G is for Growth

        G is for Growth.  More specifically, G is for Growth Mindset.  The concept of a Growth Mindset is something I have stumbled across within the last year or so.  Tami Lenker, the Learning and Technology Coach at the high school where I teach, told me about a book I needed to read called Mindset by Dr. Carol Dweck.  Tami is one of the greatest people I have had the pleasure of working with in education so I immediately got the book and started reading.  The basic premise of Dr. Dweck's research is that there are two types of mindsets people have: Fixed and Growth.  Fixed mindsets see human qualities as static.  You are the way you are.  Growth mindsets see qualities as things that can change over time.  Most of us are some sort of combination of the two.  We see some traits as fixed and others as developmental.  Throughout the book Dr.

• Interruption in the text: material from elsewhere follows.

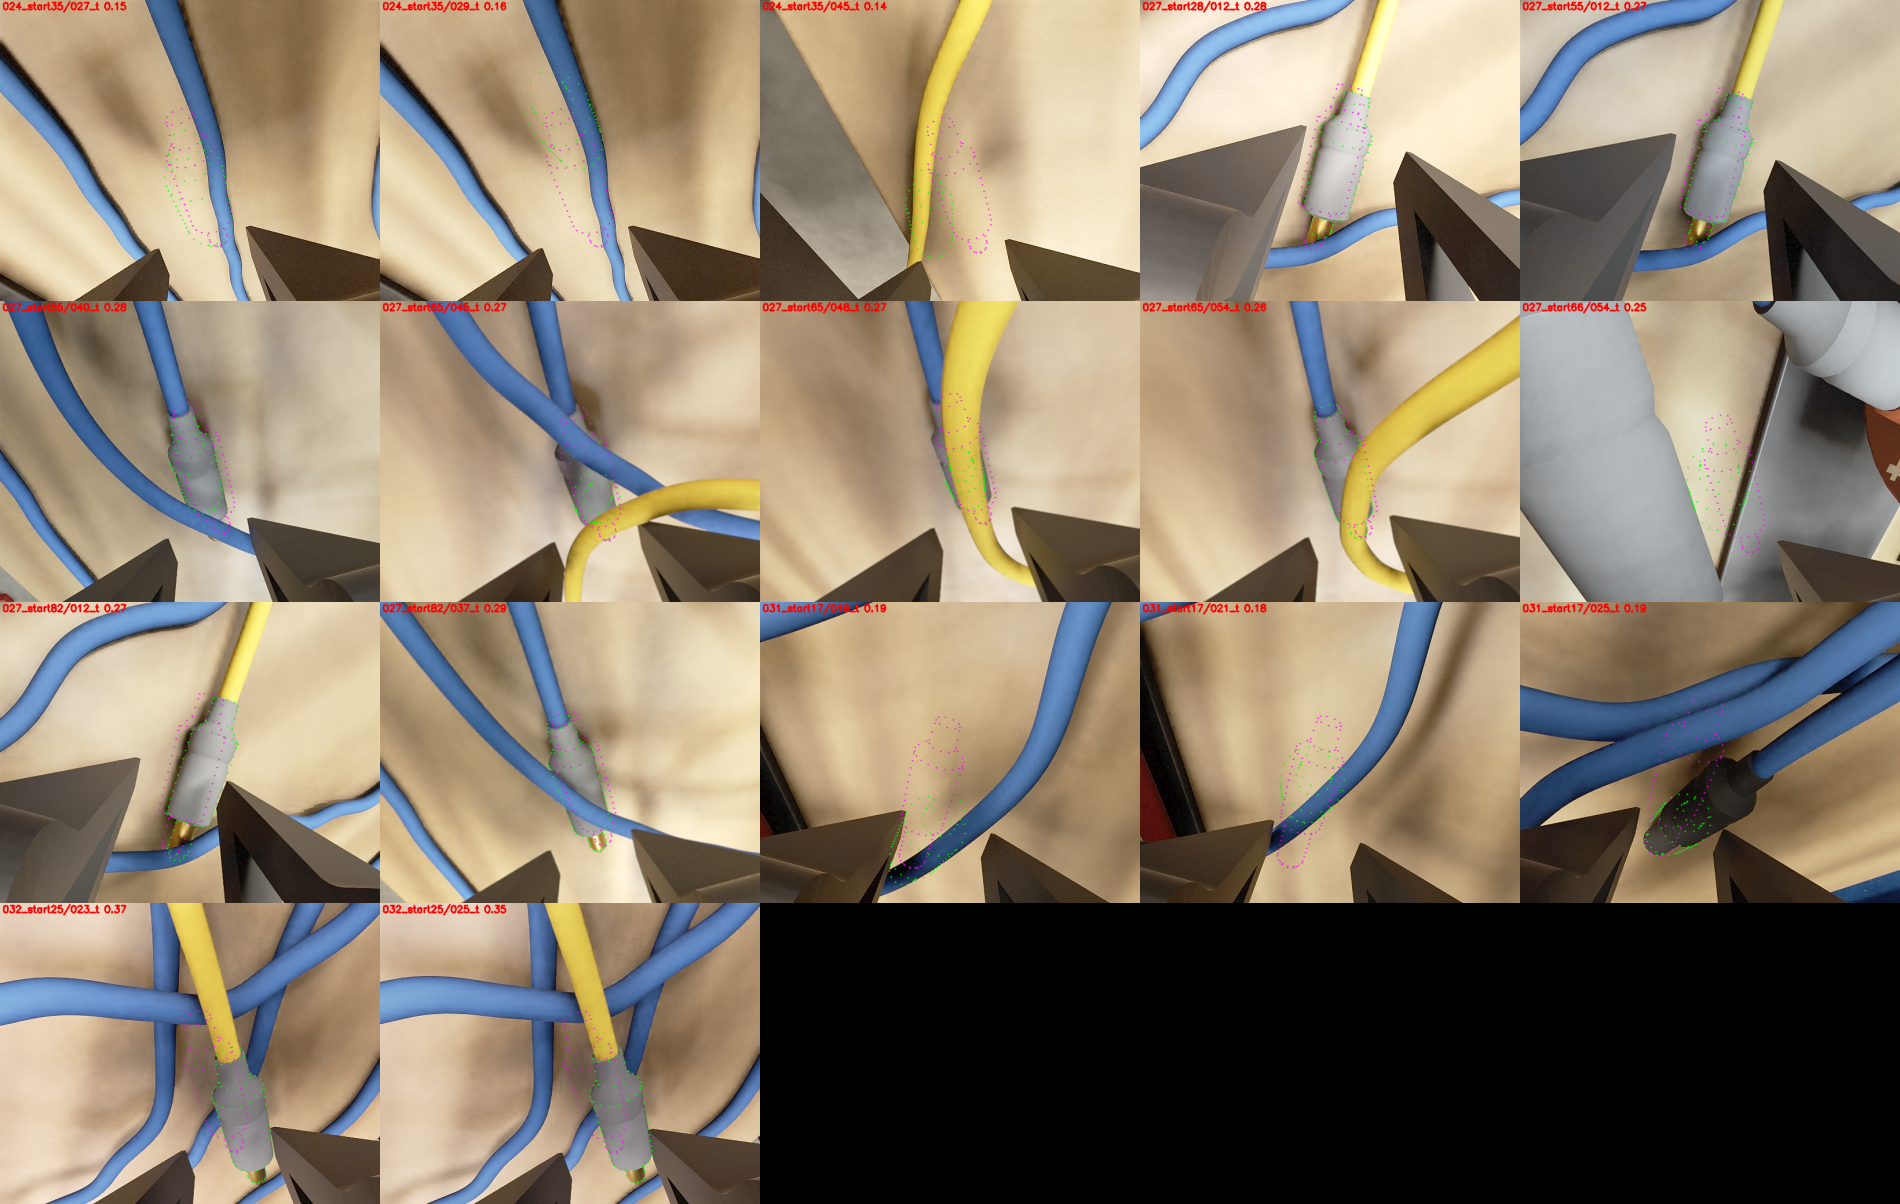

Dweck gives examples of applications of mindset in different areas of life from education, to relationships, to business, and sports.  It can get a bit redundant at times, but the expansive number of studies and applications help create the theory.  I skipped over the business section because I know I will just suck at business no matter what (bad fixed mindset joke)!

        One of the major areas of interest in sports is the view of talent.  Those with a growth mindset see talent as something that can change over time with hard work and repetition.  "Great hitters aren't born.  They are made."  Fixed mindsets tend to see talent as static.  No matter what you do, either you have it or you don't.  "Some people can just hit."  Attribution of success and failure has a lot to do with mindset as well.  With a fixed mindset, failure is seen as a reflection of deficiencies as an athlete and sometimes even as a person.  "Why did we lose?  Because we suck." With a growth mindset, failure is an opportunity to get better.  "We will work on this, and we will do better next time."  With a growth mindset, success is a product of hard work, effort, and execution.  It's repeatable.  A fixed mindset's view of success is that success is a product of just being good at something.  To me, this is a slap in the face of the players and how hard they work to be good.  They take part in countless drills, hours of sweat in the weight room, in the classroom, etc. so they have the best chance of being successful.  To then attribute success to "just being good" completely nullifies the value of all of the work that led up to a performance.  That's without even mentioning the question of the purpose of coaches and educators if athletes are just good and students are just smart.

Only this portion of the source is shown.